1859-1860
During this winter Tolstoy devoted much time to an attempt to organise schools on and near his estate. The education of its peasant children was one of the things Russia most needed, and most terribly neglected. Tolstoy recognised this, and set himself strenuously and eagerly to show how the great need could be met. The work he did at this time was, however, only preliminary to what he undertook after his next visit to Western Europe, and he was far from being mentally at peace. At the commencement of the New Year he noted in his Diary: 'The burden of the estate, the burden of bachelor life, and all sorts of doubts and pessimistic feelings agitate my mind.'
One mention of the serfs (who were now nearing freedom) occurs in a letter Tolstoy wrote to Fet on 23rd February 1860, in reply to a note in which the latter had expressed a wish to buy an estate, settle down in the country, and devote himself to farming. Tolstoy replies that there is an estate for sale adjoining his own, containing:
Four hundred desyatíns of good land with, unfortunately, seventy souls of bad serfs. But that does not matter; they will gladly pay quit-rent [in lieu of personal service] as mine do, at the rate of Rs. 30 a tyaglo [man and wife with an allotment of land] or Rs. 660 for the twenty-two tyaglos, and you will get not less than that, if not more, at the Emancipation, and will have sufficient unexhausted land and meadow left to yield about Rs. 2000 a year, or over Rs. 2600 in all. The price asked for the estate is Rs. 24,000, besides a mortgage of about Rs. 5000.... At any rate it would be a good bargain to buy it for Rs. 20,000.... The seller is an old man who is ruined, and wants to sell it quickly in order to get rid of his son-in-law. He has twice sent to offer it me. The above calculation shows what the estate should yield in a couple of years' time if about Rs. 5000 be spent on improving it; but even in its present condition one can answer for a return of Rs. 1500, which is more than 7 per cent. on the cost.

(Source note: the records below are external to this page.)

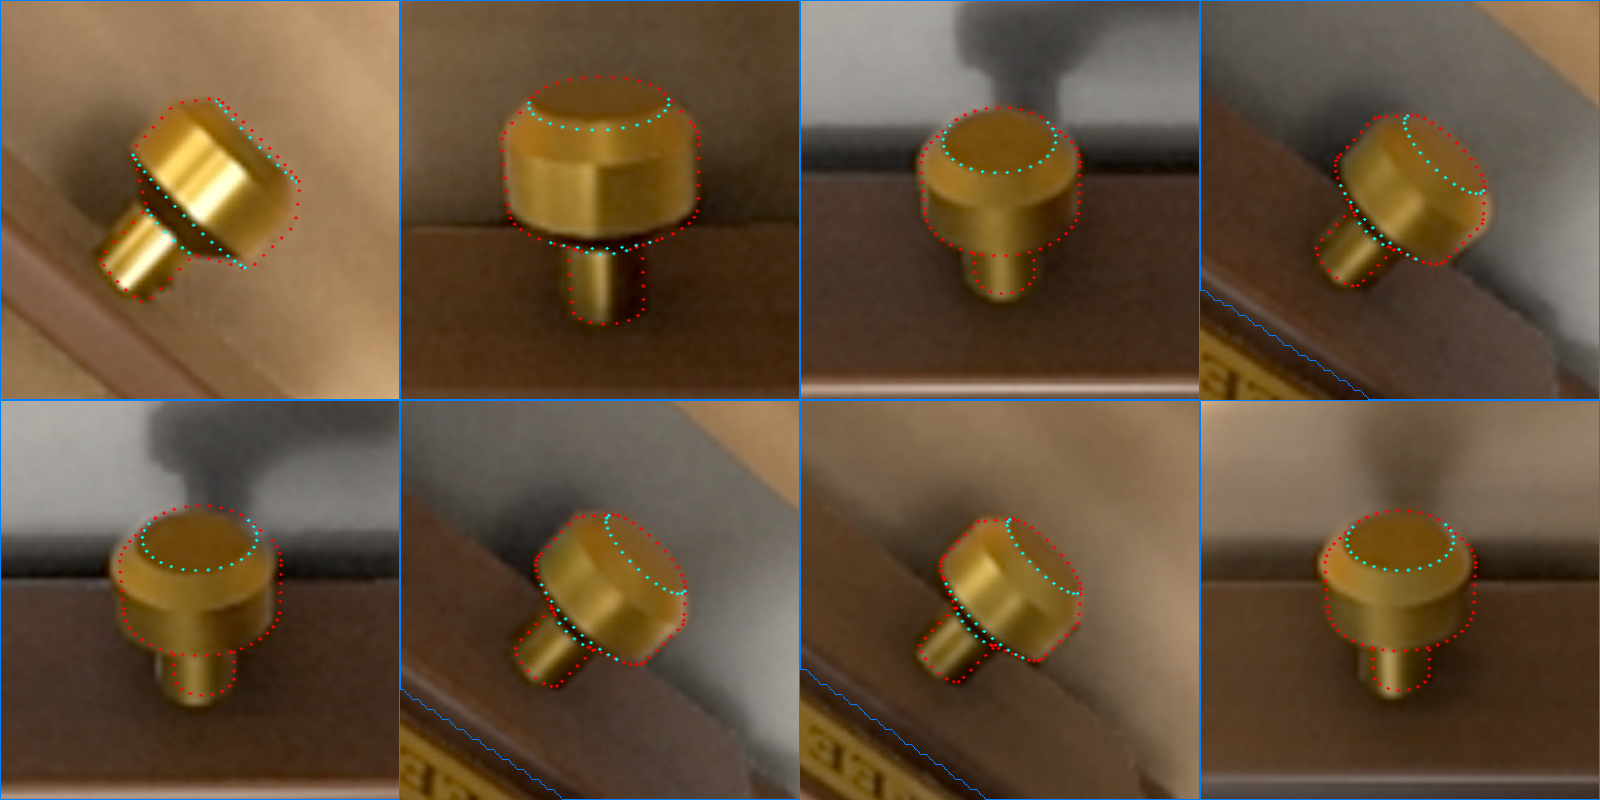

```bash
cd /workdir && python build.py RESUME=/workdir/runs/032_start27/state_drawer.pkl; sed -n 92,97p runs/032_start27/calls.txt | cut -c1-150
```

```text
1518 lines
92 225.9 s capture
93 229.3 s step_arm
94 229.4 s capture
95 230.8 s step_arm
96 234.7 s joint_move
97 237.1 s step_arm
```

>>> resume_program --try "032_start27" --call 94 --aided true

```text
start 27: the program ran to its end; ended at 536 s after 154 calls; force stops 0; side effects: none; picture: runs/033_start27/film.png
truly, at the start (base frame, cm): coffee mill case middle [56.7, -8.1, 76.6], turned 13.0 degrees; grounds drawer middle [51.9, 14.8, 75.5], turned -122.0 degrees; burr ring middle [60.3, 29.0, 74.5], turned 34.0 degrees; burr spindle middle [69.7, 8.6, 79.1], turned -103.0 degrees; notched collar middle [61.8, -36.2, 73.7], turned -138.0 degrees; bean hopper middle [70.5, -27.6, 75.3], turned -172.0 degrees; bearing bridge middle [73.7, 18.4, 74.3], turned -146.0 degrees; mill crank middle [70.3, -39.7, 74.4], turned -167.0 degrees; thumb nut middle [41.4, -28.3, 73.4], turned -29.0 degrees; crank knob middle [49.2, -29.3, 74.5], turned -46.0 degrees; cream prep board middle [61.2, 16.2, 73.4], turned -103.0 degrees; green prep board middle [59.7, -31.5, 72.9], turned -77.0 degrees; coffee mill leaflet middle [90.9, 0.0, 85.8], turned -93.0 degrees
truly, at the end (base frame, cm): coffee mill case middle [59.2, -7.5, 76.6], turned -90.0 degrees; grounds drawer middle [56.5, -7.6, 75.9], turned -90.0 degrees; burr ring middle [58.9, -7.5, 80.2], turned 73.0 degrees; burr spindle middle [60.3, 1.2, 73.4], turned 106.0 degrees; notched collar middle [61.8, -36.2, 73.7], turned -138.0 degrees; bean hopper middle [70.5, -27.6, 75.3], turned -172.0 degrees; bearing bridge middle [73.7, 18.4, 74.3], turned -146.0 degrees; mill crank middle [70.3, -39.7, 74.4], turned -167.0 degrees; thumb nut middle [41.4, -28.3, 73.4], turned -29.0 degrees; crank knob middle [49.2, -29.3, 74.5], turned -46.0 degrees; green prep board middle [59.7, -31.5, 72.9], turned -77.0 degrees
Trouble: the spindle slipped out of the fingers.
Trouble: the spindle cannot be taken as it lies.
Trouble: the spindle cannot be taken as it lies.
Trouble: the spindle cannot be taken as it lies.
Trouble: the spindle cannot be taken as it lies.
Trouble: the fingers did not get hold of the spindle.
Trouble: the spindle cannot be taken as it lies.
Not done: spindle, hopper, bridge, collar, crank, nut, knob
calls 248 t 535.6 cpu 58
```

In Russia to buy serfs was not then considered more discreditable than it is in England to-day to buy shares in a china or match factory; and in the same letter Tolstoy goes on to discuss literature:
I have read Tourgénef's On the Eve. This is my opinion: to write novels is undesirable, especially for people who are depressed and do not well know what they want from life. However, On the Eve is much better than A Nest of Gentlefolk, and there are in it excellent negative characters: the artist and the father. The rest are not types; even their conception, their position, is not typical, or they are quite insignificant. That however is always Tourgénef's mistake. The girl is hopelessly bad: 'Ah, how I love thee ... her eyelashes were long.' In general it always surprises me that Tourgénef, with his mental powers and poetic sensibility, should even in his methods not be able to refrain from banality. This banality shows itself most of all in his negative methods, which recall Gógol. There is no humanity or sympathy for the characters, but the author exhibits monsters whom he scolds and does not pity. This jars painfully with the tone and intention of Liberalism in everything else. It was all very well in the days of Tsar Goroh Ostróvsky's The Storm is, in my opinion, a wretched work, but will be successful. Not Ostróvsky and Tourgénef are to blame, but the times.... Something else is now needed: not that we should learn and criticise, but that we should teach Jack and Jill at least a little of what we know. This letter to Fet, who was in Moscow, ends with requests to procure some books, including a veterinary handbook, a veterinary instrument, and a lancet for use on human beings; to see about procuring six ploughs of a special make, and to find out the price of clover and timothy-grass, of which Tolstoy had some to sell.